Oh let’s do what the world’s biggest index booster, Swedroe says, he tweets every day about how index investing is vastly superior to active investing, sorry he will not post a fund for comparison of returns in advance, though if he wants to disprove an active investing technique he picks an index allocation after the fact, if you want one in advance for results you can expect, you need to pay 1% of your investment balance annually and he will special design a set of index funds for your very own that is sure to outperform anyone that dares think they can go alone in the investing world. Of course that cannot be compared to anyone else’s results because your index funds were specially designed for your factors and you of course are unique just like your investment portfolio. But what the index your should be tracking yourself against will be provided at the end of the year.

Of course Warren Buffet, who got rich by investing also states that index investing is the only way for individual investors to go, but of course all his money is managed ..... actively by him and paid advisors he hires.

Look at Bernstein one year he is advocating 75% stocks then after 2008 he advocates 20 years of cash in the bank, yet he believes in “indexing” and actually has real clients. Amazing....


Most people are index investors and the variations of results is immense. I have one simple goal, I am trying to beat inflation over the long term with my bond income and dividends. If I do that I am happy with my results. I could care less what an “index” investment returns for comparison purposes. I do include index funds in my portfolio at times, primarily either the S&P500 or VTI but I do that for market exposure and to keep from having to follow too many stocks and having to decide which to sell as I use the index to balance off the market exposure.
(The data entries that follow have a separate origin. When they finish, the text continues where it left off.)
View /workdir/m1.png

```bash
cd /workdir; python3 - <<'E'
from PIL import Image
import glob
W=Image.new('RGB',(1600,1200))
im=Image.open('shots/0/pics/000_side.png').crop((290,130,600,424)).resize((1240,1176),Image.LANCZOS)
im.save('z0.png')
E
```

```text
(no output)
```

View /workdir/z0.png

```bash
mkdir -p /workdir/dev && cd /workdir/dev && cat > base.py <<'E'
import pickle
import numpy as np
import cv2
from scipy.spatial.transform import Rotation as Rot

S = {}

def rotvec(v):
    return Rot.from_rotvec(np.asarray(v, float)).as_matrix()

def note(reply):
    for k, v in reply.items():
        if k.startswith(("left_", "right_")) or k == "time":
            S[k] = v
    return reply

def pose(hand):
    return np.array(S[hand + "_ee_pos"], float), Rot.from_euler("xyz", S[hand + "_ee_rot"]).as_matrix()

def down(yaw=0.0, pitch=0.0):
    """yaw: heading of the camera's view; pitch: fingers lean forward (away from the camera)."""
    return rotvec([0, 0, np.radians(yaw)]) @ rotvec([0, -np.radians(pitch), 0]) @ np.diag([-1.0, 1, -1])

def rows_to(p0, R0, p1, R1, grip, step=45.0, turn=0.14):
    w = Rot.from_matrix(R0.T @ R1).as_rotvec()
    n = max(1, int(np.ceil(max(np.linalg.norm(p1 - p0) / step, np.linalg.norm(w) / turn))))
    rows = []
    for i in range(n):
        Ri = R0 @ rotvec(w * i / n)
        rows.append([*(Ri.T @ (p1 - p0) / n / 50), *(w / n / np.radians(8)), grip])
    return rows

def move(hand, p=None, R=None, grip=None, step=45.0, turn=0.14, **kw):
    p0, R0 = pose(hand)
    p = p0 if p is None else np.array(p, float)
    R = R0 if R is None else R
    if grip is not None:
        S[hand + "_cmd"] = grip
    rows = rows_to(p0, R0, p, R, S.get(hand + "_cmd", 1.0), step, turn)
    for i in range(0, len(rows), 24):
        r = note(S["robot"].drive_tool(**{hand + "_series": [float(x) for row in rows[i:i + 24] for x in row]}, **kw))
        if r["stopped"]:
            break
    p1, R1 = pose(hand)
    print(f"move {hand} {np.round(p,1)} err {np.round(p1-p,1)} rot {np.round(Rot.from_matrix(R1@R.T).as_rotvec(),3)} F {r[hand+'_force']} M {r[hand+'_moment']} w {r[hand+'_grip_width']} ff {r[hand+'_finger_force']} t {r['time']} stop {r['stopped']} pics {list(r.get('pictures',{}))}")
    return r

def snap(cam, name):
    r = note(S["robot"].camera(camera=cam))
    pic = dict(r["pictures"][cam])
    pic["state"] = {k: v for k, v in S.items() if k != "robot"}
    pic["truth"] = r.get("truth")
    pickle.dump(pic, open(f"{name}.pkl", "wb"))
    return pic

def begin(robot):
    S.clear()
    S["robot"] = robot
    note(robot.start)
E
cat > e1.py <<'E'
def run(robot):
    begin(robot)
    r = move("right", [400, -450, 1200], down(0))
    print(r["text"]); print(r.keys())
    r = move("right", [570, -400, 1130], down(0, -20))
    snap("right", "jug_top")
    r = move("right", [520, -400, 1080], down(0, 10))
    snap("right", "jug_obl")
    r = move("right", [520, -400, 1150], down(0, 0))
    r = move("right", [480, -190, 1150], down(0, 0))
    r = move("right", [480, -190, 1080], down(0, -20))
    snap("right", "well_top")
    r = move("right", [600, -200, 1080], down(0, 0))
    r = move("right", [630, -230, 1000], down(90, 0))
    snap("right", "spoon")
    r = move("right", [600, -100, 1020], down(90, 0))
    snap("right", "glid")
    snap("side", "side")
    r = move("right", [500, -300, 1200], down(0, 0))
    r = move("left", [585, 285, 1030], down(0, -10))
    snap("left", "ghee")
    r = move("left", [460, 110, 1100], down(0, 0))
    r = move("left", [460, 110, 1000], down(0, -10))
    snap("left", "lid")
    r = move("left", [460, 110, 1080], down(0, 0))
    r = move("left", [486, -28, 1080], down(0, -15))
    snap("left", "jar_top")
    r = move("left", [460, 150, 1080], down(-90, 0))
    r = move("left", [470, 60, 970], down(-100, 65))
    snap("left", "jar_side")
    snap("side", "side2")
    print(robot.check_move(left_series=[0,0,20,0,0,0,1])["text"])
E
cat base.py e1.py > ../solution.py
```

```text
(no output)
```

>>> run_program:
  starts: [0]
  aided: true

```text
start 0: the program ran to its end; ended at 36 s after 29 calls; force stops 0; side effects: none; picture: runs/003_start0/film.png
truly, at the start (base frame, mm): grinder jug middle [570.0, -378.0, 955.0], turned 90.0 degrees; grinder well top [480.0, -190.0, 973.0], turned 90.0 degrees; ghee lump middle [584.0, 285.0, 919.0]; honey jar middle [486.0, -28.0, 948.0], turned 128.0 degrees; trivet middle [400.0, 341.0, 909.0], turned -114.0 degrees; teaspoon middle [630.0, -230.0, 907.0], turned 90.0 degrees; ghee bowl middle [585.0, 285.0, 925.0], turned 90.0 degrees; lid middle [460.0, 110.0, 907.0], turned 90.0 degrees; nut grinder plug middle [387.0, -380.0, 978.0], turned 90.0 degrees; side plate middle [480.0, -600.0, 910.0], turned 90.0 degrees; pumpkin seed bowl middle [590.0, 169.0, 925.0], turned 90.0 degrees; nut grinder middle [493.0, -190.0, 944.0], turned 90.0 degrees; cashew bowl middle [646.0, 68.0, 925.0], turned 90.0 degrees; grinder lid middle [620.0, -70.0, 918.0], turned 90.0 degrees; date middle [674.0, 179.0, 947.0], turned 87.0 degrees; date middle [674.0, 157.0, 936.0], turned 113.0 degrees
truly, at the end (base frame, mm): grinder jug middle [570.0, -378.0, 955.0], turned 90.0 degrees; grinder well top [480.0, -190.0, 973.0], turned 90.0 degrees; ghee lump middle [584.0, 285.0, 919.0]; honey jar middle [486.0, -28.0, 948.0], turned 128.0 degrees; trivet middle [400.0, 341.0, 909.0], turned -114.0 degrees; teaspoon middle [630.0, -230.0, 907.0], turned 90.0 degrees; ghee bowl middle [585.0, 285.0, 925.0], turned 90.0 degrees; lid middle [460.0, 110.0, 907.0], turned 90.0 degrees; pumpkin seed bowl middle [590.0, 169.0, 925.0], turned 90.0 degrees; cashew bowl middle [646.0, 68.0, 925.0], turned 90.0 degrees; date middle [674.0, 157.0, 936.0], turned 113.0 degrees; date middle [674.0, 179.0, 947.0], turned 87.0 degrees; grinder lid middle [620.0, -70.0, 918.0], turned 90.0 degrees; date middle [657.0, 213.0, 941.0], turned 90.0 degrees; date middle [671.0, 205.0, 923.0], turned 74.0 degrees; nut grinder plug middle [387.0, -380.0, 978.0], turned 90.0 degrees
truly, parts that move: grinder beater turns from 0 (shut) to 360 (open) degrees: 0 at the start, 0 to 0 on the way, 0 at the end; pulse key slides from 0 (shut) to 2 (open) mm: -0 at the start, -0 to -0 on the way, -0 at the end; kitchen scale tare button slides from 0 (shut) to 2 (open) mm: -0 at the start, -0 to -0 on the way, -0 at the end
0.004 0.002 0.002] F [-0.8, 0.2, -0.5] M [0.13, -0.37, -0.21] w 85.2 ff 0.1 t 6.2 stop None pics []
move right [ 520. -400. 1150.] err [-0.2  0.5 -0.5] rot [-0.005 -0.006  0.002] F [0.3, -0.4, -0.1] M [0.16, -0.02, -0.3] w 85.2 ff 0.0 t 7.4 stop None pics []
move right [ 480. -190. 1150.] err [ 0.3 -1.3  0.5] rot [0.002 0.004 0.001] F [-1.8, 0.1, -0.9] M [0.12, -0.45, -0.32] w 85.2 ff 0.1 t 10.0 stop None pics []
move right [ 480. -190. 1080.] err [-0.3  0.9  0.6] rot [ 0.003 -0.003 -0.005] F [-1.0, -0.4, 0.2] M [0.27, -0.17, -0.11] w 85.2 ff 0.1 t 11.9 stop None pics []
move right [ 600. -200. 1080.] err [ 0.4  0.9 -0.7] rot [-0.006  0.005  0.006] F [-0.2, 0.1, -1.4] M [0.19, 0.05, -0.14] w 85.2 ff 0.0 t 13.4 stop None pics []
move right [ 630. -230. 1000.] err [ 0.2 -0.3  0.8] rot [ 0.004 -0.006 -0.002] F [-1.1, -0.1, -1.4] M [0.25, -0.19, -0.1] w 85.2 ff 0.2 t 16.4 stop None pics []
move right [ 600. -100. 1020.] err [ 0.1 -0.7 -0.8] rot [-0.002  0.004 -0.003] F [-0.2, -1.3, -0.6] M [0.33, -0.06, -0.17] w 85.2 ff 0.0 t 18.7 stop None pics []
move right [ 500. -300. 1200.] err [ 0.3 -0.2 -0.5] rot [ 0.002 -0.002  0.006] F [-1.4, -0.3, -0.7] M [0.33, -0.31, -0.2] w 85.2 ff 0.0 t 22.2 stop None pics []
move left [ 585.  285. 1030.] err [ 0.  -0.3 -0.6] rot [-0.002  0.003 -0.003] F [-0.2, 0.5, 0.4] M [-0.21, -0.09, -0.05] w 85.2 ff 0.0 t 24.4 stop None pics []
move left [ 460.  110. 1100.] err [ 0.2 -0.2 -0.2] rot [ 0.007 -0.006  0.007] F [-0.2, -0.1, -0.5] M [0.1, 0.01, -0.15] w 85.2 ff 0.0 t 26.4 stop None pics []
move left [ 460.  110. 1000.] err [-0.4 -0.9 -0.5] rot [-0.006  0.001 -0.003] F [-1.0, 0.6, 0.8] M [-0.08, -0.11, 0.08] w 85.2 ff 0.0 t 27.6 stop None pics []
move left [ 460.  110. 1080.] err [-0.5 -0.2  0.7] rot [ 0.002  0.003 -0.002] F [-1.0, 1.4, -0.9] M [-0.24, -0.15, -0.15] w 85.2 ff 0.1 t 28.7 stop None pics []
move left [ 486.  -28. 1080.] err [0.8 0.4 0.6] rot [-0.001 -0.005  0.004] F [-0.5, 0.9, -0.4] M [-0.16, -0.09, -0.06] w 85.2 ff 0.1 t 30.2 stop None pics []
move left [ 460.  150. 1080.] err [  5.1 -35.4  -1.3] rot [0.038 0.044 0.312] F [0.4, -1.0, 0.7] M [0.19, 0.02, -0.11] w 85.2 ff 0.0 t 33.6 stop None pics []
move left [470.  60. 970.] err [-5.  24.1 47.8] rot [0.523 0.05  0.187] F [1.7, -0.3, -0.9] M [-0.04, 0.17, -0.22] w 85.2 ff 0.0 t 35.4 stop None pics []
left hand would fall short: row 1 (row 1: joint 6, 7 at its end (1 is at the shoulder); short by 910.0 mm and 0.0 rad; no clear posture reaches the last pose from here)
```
I think in general the average population does not truly understand what risk is as they believe by being in “indexes” that risk over the long term is eliminated. With the federal reserve now actually targeting stock market returns as a gauge of success in policy making, this has the makings for another disaster and angry crowds of uninformed investors down the road. Deflation seems to be seeping in as a long term fact of life and so therefore income from investing is going to eventually also be effected. For now fixed income just continues to drop in yields, pretty soon you’ll be paid to take a loan and have to pay to “save” with a bank.

Eh, indexing is the PC thing to safely say nowadays.

Plus, my index beats your index. And then, my rebalancing method is superior to yours.
 
To understand what an index investor should be investing in is nigh impossible and allows the “Index” advocates to pick pretty much any style at a point in time to “prove” the point indexing can’t be beat. For proof they look at active funds after the fact then backtrack what the proper “index” to compare to is and post that as proof of index bettering. As to do in advance and there is a refusal.

I'm not sure what you're suggesting.

The research that shows Indexing beats active management does use historic data. And it does try to match a broad index against the category of stocks manged by the fund.

Is there some other way to benchmark an investment professional?

If we benchmark a small-cap fund against the total market, and the small cap fund outperforms, does that mean the manager added alpha or did he simply ride a small cap rally?